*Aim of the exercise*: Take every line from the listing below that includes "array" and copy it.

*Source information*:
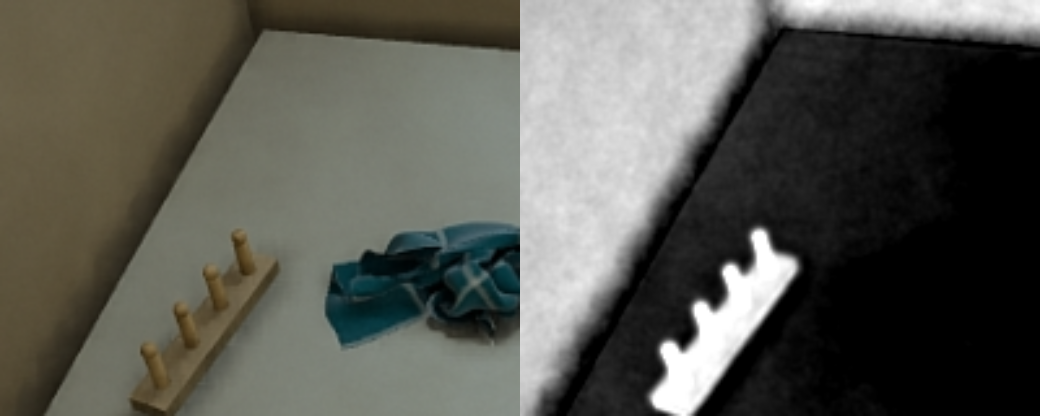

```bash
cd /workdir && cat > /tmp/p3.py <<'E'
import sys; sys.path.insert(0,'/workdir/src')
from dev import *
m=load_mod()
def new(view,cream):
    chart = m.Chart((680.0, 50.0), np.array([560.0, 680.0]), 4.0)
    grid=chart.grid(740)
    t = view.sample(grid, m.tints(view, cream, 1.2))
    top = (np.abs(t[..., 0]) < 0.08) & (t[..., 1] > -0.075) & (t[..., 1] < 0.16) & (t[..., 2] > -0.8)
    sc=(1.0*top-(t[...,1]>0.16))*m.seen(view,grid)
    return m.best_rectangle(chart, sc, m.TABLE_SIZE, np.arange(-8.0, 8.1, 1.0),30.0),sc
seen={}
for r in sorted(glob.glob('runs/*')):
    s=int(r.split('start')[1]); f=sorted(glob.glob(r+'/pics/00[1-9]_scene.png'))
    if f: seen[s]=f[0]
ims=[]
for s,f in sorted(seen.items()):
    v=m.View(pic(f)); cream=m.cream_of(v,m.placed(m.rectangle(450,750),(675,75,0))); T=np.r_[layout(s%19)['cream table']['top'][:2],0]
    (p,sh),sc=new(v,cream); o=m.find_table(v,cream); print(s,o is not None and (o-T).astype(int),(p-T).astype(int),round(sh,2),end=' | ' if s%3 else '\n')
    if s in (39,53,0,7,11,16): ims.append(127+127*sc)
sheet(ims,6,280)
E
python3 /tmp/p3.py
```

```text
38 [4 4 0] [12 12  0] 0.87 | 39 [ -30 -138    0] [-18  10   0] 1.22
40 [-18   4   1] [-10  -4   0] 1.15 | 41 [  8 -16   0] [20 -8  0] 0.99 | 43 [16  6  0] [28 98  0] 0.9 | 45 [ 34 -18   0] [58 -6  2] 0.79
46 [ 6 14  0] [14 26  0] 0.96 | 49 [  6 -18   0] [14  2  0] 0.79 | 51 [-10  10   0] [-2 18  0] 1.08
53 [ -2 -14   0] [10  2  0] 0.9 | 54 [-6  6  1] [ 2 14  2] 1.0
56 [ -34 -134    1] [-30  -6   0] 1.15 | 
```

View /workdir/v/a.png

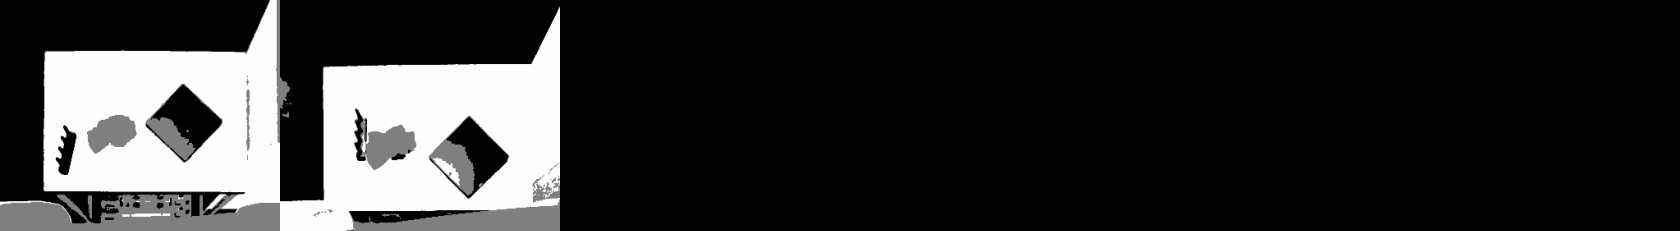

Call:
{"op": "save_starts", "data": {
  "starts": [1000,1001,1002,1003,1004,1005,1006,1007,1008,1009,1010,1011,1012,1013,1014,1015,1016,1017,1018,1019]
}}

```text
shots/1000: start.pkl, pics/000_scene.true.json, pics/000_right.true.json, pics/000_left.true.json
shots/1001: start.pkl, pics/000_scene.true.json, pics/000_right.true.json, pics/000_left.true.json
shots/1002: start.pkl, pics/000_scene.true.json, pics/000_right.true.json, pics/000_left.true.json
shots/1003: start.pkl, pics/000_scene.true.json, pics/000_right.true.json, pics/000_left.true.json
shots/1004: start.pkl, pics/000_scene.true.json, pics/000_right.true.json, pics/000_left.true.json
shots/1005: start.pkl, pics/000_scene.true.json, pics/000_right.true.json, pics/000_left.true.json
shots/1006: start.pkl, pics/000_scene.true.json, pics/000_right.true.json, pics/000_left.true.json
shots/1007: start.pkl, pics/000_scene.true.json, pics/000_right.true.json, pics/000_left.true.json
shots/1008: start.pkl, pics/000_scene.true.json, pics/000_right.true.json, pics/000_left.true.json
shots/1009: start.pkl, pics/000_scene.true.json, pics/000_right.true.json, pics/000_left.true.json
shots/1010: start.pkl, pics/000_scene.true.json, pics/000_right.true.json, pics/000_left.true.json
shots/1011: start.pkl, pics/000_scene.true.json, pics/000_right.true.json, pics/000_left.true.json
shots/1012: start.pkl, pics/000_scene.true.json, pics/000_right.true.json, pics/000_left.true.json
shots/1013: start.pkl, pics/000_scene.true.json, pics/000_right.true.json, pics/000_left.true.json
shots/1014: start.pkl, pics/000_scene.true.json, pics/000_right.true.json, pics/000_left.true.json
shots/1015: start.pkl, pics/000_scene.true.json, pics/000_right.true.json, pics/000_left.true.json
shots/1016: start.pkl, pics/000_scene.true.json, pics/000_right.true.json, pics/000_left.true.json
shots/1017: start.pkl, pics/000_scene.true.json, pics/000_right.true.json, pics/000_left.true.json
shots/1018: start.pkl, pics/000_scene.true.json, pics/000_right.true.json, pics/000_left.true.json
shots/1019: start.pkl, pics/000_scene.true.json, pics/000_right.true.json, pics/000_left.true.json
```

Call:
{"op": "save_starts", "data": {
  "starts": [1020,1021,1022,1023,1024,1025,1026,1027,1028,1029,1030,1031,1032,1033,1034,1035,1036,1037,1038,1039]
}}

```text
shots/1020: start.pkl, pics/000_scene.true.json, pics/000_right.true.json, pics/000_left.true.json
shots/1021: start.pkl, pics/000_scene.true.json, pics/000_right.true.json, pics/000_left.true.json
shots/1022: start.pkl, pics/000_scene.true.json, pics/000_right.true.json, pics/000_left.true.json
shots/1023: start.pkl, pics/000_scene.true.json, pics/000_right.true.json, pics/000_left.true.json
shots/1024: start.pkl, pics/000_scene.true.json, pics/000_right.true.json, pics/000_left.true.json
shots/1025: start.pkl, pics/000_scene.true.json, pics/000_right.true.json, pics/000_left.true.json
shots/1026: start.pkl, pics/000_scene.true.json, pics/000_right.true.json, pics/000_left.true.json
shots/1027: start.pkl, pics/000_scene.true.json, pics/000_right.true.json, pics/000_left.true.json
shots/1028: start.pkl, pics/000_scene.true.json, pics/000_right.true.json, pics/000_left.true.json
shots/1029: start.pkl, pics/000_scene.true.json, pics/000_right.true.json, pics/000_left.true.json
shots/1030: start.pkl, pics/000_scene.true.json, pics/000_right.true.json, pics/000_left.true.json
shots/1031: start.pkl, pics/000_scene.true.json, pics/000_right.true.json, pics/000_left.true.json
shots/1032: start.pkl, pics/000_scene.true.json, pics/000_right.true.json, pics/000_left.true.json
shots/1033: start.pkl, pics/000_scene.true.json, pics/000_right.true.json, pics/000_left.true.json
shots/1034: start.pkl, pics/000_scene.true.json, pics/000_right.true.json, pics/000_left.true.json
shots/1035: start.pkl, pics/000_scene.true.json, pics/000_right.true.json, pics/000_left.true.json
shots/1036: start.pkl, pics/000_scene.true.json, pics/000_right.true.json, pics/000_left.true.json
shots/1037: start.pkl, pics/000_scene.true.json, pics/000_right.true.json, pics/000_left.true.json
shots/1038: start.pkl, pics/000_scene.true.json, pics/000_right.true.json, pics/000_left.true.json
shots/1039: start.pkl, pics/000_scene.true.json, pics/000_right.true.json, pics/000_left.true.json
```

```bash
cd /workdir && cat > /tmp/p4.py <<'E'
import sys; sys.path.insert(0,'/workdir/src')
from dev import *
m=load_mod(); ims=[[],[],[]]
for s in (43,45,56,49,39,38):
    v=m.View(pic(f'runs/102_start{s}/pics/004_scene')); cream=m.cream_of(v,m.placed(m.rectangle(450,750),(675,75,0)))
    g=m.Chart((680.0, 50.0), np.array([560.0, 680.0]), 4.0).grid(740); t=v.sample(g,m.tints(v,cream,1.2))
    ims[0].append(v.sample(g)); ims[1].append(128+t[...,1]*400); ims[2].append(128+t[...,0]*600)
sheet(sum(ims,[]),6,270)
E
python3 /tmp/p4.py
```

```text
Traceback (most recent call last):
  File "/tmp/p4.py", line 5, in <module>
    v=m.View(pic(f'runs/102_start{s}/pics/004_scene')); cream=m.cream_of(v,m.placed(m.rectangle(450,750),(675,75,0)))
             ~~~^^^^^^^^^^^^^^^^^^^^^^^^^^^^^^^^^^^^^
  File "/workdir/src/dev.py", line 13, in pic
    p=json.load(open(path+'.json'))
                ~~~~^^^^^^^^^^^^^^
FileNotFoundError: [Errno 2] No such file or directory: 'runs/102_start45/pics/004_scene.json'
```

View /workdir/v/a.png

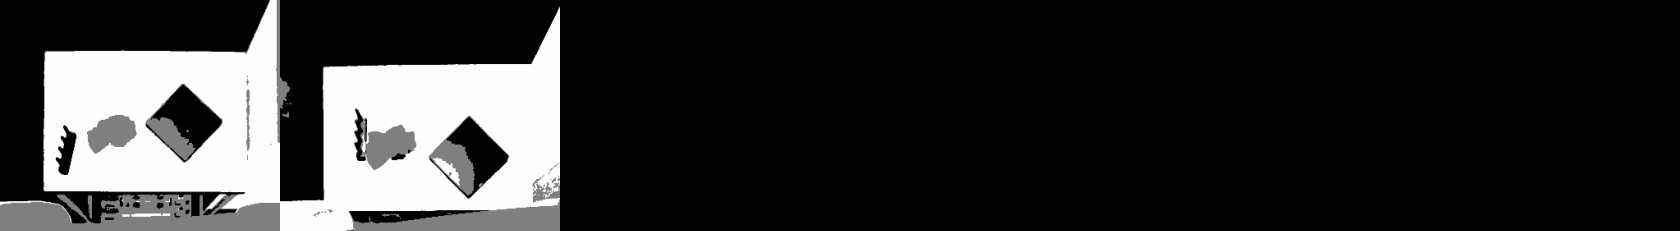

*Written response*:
    chart = m.Chart((680.0, 50.0), np.array([560.0, 680.0]), 4.0)
    g=m.Chart((680.0, 50.0), np.array([560.0, 680.0]), 4.0).grid(740); t=v.sample(g,m.tints(v,cream,1.2))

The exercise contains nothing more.